По поводу другого моего произведения – то же самое: почему вы написали «Искупление»? Я объясняю: потому что считаю, что все члены общества ответственны за то, что происходит, каждый в отдельности и все вместе. Может быть, я заблуждаюсь, может быть, это ложная идея. Но мне говорят: «Это клевета на советский народ, на советскую интеллигенцию». Меня не опровергают, а просто не замечают моих слов. «Клевета» – это очень удобный ответ на любое слово обвиняемых, подсудимых.

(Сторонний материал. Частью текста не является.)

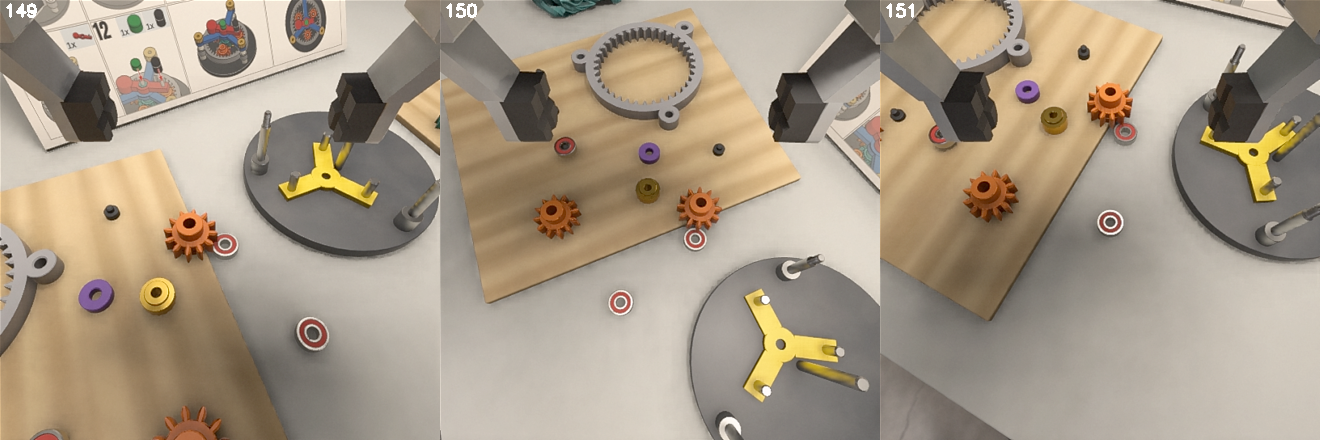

Общественный обвинитель, писатель Васильев, сказал, что обвиняет нас от имени живых и от имени погибших на войне, чьи имена золотом по мрамору написаны в Доме литераторов. Я знаю эти мраморные доски, знаю эти имена павших, я знал некоторых из них, был с ними знаком, я свято чту их память. Но почему обвинитель Васильев, цитируя слова из статьи Синявского – «…чтобы не пролилась ни одна капля крови, мы убивали, убивали, убивали…» – почему, цитируя эти слова, писатель Васильев не вспомнил другие имена – или они ему неизвестны? Имена Бабеля, Мандельштама, Бруно Ясенского, Ивана Катаева, Кольцова, Третьякова, Квитко, Маркиша и многих других. Может, писатель Васильев никогда не читал их произведений и не слышал их фамилии? Но тогда, может быть, литературовед Кедрина знает имена Левидова и Нусинова? Наконец, если обнаружится такое потрясающее незнание литературы, то, может быть, Кедрина и Васильев хоть краем уха слышали о Мейерхольде? Или, если они далеки вообще от искусства, может быть, они знают имена Постышева, Тухачевского, Блюхера, Косиора, Гамарника, Якира… Эти люди, очевидно, умерли от простуды в своих постелях – так надо понимать утверждение, что «не убивали»? Так как же все-таки, – убивали или не убивали? Было это или не было? Делать вид, что этого не было, что этих людей не убивали – это оскорбление, простите за резкость, плевок в память погибших [80]80
Здесь произошел обмен репликами между судьей и подсудимым. Л. Н. Смирнов сделал замечание Даниэлю; Даниэль извинился перед судом за резкость.
[Закрыть].
Нам говорят: оцените свои произведения сами и признайте, что они порочны, что они клеветнические. Но мы не можем этого сказать, мы писали то, что соответствовало нашим представлениям о том, что происходило. Нам взамен не предлагают никаких других представлений, не говорят, были такие преступления или не были, не говорят, что нет, люди не ответственны друг за друга и за свое общество, – просто молчат, не говорят ничего. Все наши объяснения, как и сами произведения, написанные нами, повисают в воздухе, не принимаются в расчет.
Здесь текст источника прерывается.